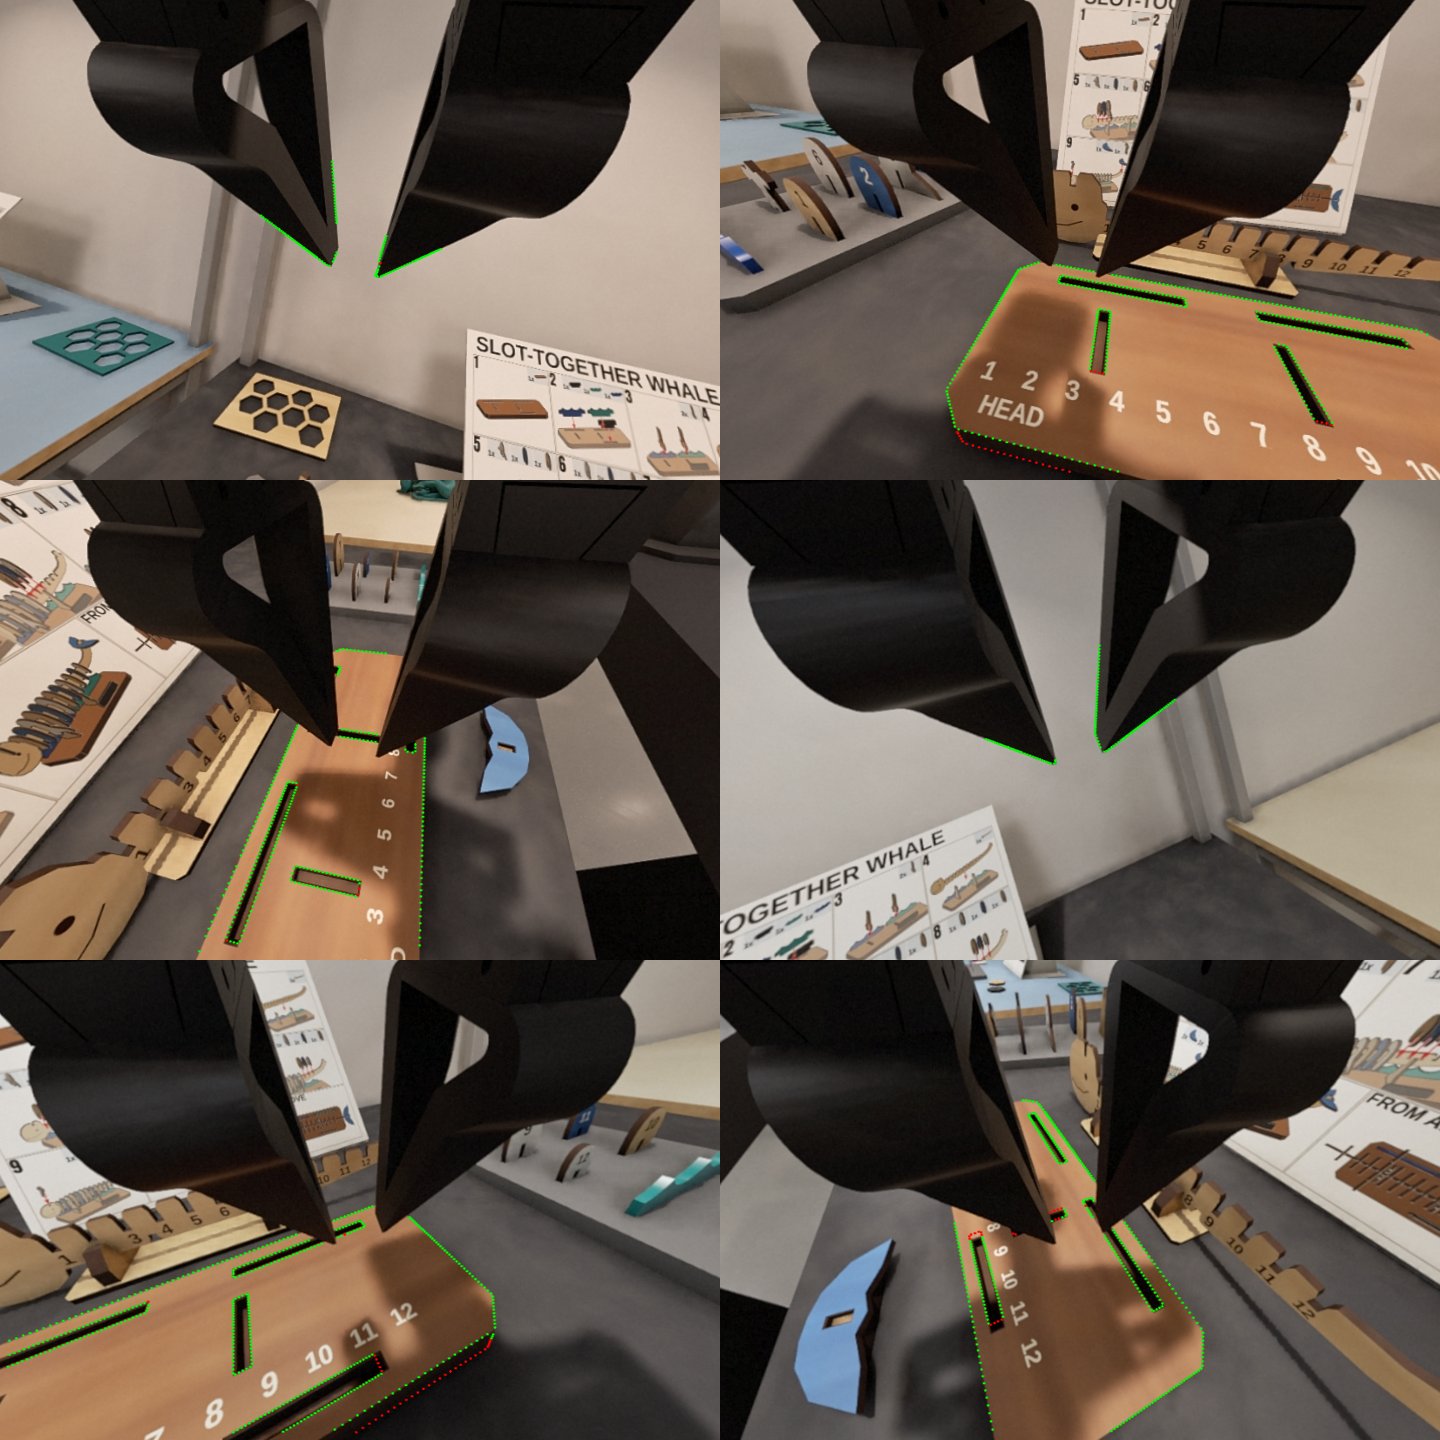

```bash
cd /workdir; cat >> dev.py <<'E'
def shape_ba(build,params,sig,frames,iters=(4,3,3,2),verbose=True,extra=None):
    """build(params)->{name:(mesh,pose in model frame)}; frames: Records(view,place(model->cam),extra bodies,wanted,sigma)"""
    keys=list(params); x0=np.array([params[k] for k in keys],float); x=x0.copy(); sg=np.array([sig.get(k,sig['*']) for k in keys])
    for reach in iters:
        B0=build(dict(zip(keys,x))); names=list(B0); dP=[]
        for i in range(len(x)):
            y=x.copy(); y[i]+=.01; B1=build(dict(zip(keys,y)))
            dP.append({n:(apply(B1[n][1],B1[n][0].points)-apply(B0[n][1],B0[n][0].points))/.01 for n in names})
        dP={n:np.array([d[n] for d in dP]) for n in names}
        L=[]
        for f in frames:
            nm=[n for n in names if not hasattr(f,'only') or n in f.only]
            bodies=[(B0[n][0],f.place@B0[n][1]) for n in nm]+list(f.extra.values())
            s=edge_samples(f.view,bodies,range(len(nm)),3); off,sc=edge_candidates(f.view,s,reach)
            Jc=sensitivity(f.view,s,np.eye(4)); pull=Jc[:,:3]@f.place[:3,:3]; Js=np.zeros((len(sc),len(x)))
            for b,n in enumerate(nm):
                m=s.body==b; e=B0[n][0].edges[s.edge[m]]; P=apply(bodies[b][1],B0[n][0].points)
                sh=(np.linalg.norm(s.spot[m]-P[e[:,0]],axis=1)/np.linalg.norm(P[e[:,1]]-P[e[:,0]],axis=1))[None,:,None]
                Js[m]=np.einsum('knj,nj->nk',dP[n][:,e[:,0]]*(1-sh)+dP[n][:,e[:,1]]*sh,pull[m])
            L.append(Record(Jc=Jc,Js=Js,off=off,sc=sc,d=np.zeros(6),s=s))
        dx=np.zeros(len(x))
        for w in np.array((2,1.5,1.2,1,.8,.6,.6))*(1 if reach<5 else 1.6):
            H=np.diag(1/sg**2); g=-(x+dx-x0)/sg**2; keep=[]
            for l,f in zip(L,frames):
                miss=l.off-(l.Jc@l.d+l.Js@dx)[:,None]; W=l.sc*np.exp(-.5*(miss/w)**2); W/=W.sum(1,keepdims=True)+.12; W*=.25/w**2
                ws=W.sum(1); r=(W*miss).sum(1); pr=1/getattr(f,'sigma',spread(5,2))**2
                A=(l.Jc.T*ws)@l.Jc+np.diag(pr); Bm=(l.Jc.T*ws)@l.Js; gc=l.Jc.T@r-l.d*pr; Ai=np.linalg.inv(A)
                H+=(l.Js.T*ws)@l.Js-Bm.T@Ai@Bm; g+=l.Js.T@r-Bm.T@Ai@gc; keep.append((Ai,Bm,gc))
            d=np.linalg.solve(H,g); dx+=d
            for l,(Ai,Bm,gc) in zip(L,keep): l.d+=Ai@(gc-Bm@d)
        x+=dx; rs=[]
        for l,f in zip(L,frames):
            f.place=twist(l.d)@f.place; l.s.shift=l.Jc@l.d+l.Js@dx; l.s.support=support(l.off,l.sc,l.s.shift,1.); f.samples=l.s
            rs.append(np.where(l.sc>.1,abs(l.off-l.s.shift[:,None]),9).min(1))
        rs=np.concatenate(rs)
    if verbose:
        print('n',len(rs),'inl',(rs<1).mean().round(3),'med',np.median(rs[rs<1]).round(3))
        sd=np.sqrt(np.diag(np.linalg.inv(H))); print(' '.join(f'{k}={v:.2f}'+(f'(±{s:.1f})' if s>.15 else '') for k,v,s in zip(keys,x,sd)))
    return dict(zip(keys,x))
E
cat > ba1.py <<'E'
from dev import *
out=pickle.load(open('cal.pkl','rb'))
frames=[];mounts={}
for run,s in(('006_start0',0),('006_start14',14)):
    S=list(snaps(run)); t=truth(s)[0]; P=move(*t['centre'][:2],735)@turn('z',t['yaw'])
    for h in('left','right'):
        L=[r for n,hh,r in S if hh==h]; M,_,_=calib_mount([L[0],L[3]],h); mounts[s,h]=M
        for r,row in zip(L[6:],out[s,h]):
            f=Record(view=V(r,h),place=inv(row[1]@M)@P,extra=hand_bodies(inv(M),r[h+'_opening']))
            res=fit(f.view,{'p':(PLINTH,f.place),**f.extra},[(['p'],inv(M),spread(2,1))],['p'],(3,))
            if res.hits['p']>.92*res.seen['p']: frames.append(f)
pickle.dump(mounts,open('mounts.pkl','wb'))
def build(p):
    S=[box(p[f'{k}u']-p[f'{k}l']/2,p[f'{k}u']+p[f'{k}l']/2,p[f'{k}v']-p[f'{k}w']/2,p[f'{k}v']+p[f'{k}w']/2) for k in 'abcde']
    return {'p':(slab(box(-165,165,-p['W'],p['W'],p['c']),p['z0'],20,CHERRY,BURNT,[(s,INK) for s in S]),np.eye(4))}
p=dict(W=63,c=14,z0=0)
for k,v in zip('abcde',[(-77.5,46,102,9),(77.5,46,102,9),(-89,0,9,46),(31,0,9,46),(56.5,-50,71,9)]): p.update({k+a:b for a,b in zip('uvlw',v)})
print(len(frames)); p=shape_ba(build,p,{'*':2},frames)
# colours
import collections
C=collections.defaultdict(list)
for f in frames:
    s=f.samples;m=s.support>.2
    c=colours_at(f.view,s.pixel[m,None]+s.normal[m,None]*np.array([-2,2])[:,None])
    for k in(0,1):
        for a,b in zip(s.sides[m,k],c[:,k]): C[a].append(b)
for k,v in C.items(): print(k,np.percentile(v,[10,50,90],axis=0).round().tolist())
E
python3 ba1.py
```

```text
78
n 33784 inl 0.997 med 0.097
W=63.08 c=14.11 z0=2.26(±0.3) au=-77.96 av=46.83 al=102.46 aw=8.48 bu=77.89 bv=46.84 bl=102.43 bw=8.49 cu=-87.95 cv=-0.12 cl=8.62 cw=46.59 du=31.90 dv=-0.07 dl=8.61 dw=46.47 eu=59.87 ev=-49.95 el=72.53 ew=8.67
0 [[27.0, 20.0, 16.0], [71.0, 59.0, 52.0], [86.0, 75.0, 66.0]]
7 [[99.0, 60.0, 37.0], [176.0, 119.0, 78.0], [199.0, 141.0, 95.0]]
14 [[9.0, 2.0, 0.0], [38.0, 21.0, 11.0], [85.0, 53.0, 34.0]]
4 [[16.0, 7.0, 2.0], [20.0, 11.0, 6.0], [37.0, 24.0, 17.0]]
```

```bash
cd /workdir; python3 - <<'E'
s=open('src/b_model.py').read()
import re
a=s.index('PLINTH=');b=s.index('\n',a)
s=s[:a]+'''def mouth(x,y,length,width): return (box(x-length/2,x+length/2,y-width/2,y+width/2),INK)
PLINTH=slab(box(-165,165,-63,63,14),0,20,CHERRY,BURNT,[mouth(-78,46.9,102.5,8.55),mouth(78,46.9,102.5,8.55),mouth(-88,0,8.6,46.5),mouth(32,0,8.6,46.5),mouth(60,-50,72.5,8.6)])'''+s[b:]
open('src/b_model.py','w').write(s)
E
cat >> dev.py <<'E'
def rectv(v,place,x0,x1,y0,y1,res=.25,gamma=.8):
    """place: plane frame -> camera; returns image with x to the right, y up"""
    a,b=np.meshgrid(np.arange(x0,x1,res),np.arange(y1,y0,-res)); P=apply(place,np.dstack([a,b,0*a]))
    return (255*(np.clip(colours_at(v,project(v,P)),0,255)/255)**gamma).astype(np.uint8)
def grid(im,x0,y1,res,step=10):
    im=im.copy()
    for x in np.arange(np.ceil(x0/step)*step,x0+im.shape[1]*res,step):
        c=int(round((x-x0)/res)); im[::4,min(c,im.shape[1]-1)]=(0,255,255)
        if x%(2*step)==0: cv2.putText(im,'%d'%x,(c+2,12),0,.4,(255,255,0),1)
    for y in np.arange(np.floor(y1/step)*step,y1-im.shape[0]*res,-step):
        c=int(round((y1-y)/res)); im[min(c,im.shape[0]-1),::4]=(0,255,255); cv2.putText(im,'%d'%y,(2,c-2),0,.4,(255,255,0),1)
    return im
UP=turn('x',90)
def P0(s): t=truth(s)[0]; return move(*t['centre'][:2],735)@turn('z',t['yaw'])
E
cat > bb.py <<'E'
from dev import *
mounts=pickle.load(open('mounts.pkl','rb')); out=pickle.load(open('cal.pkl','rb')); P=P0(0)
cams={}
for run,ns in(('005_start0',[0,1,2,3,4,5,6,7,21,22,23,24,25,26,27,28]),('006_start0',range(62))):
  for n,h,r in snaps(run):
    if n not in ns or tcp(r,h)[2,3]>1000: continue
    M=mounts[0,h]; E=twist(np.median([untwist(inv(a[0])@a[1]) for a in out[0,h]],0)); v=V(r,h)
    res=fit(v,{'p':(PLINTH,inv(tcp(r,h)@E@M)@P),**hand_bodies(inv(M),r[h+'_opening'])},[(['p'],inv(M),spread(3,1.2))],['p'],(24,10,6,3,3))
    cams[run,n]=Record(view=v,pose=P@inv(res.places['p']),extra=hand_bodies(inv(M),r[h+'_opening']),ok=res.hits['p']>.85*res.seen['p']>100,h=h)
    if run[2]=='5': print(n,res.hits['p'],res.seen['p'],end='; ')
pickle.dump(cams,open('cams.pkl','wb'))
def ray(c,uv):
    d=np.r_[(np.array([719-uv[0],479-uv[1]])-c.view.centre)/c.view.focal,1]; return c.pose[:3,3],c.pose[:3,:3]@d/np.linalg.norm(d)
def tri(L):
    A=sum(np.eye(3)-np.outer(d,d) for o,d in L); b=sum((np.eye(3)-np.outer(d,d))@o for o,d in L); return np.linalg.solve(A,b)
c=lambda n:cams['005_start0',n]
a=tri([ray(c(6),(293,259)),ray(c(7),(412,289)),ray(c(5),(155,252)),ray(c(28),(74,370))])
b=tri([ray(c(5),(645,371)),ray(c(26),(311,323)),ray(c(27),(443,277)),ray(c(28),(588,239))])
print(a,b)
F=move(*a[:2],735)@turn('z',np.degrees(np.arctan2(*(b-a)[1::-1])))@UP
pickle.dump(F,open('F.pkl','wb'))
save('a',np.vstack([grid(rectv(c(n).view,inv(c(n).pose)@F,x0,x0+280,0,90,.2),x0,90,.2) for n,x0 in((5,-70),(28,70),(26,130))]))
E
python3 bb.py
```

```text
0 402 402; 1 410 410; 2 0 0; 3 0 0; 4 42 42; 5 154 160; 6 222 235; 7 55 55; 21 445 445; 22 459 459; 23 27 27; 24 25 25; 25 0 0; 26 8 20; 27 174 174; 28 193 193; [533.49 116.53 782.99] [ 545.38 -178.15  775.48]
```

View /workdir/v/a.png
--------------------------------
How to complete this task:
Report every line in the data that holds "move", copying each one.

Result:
    S=list(snaps(run)); t=truth(s)[0]; P=move(*t['centre'][:2],735)@turn('z',t['yaw'])
def P0(s): t=truth(s)[0]; return move(*t['centre'][:2],735)@turn('z',t['yaw'])
F=move(*a[:2],735)@turn('z',np.degrees(np.arctan2(*(b-a)[1::-1])))@UP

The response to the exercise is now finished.